Bayan Hardwick’i tanıyan Profesör Hamilton, Vanity Fair ile 2020 yılında yaptığı bir röportajda, mektuplar üzerinde çalışırken onun varlığını nasıl hissettiğinden bahsetti.
“Sadece sana bakıyormuş gibi hissediyorsun,” dedi. “Mektuplarına kulak misafiri oldum. Bir gün orada olacağını biliyor. Gelecek nesiller için yazmaktan, önemli olduğunu düşündüğün için güvenle yazmaktan çok farklı bir nitelik. Komşuların pencereden dışarı baktığını bilmek demektir.”
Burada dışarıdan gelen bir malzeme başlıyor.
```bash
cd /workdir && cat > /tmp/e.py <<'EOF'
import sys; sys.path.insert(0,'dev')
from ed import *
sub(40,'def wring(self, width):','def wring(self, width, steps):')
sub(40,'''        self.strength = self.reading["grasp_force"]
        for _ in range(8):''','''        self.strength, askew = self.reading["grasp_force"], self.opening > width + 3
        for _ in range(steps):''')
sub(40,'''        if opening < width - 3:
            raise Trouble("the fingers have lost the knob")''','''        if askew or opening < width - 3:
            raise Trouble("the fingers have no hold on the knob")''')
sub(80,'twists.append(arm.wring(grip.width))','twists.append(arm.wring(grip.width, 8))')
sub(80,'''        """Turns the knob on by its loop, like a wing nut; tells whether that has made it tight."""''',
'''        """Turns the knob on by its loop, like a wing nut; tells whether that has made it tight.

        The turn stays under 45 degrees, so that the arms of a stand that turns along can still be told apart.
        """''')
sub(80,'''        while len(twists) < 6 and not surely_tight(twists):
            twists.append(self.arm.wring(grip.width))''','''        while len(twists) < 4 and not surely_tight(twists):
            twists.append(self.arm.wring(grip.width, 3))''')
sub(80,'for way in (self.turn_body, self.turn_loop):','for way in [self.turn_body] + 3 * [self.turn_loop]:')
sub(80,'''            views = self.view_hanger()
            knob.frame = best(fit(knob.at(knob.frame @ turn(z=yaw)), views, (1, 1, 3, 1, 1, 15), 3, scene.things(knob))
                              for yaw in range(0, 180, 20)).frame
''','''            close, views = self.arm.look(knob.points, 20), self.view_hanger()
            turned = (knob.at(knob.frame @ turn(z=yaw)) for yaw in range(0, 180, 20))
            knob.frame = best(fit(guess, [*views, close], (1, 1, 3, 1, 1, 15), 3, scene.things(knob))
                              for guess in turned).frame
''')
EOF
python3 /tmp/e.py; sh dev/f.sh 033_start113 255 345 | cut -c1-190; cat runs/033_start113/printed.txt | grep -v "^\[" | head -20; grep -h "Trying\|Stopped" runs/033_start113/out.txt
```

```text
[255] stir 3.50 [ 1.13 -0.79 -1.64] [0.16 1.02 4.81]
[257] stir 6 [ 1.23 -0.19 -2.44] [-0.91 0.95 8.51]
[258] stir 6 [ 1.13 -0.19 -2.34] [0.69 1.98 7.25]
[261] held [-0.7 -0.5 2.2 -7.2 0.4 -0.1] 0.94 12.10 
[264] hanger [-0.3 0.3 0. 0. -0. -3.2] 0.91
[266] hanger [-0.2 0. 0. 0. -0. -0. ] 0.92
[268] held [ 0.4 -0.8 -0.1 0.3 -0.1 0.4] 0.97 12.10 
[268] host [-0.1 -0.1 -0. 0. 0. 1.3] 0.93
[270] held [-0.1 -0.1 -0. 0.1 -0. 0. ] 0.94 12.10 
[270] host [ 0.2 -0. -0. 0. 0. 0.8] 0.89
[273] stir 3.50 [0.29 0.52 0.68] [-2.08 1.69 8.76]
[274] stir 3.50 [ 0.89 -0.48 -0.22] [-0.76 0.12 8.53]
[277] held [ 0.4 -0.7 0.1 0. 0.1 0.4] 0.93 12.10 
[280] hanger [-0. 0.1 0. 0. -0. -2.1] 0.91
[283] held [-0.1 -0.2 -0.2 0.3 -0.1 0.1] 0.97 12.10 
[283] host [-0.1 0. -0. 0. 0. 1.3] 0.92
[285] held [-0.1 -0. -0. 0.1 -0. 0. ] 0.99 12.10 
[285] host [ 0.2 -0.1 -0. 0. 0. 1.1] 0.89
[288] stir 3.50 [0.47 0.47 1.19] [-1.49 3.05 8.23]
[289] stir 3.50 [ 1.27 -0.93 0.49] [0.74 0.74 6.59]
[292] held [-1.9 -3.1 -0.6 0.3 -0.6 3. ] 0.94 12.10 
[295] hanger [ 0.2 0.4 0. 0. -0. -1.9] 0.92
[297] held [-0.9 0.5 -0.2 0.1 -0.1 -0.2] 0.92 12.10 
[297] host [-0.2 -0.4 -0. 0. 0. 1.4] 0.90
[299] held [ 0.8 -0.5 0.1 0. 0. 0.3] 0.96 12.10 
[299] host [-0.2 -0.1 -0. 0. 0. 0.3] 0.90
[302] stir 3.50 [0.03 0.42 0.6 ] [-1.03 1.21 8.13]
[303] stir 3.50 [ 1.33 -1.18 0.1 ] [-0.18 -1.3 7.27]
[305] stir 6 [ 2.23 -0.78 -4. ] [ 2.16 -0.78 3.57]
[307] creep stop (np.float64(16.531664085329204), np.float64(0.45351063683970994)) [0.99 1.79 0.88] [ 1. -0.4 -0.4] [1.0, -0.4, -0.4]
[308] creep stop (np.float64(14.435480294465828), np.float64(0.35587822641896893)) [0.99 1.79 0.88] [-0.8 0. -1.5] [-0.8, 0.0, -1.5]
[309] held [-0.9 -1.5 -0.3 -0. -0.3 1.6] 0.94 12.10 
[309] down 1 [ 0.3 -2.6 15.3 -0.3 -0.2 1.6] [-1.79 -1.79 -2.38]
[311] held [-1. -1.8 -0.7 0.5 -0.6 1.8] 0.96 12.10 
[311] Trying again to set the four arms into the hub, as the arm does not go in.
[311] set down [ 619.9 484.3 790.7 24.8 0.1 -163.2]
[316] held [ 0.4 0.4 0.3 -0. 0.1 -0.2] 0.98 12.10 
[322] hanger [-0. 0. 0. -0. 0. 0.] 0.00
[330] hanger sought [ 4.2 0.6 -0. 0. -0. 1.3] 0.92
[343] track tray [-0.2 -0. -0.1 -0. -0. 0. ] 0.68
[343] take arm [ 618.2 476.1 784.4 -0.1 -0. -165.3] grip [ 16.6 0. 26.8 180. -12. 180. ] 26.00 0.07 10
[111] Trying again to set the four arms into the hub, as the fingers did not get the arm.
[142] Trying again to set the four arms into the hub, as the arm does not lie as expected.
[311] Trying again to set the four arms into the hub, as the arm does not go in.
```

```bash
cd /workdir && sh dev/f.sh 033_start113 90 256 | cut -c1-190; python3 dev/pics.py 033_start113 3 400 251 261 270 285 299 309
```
Profesör Hamilton, 5 Mayıs 1967’de Washington’da doğdu. Babası John bir yazar ve editördü; Annesi Elise Wiarda bir sanatçı ve terapisttir.
Gambier, Ohio’daki Kenyon Koleji’nde öğrenciyken Profesör Hamilton, hayırsever Ruth Lilly’nin sponsorluğunda Indiana Üniversitesi’nin genç şairler için düzenlediği ilk toplantıya katıldı. New York Üniversitesi’ndeki yüksek lisans eğitimini finanse etmek için kullandığı etkinliğin en büyük ödülü olan 15.000 $’ı kazandı. Yüksek lisans ve doktora derecesi aldı. Boston Üniversitesi’nde.
Barnard Fakültesi’ne katılmadan önce Kenyon’da öğretmenlik yaptı. Kardeşi John ve annesine ek olarak, bir oğlu Lucien Hamilton ve diğer üç kardeşi Claudia, Emma ve James Hamilton tarafından hayatta kaldı.
Profesör Hamilton’ın şiirleri genellikle zor konuları ele alırdı. Profesör Bell, Barnard web sitesindeki yazısında, “Keder ve kaybı ifade etmek için güzel kelimeler kullandı” dedi.
Profesör Hamilton’ın ilk koleksiyonu özellikle bu konuları ele alıyordu. The Santa Fe New Mexican ile 2001 yılında yaptığı bir röportajda, bu şiirleri yazarken yaşadığı deneyimlerden bahsetti.
“Kaybı derinden düşünmeye başladığınızda, ölme deneyiminin nasıl bir şey olduğunu hayal etmeye çalışırsınız” dedi. “Dramatik mi yoksa o kadar sessiz mi ki neredeyse bir rüyadan diğerine geçiyormuş gibi?”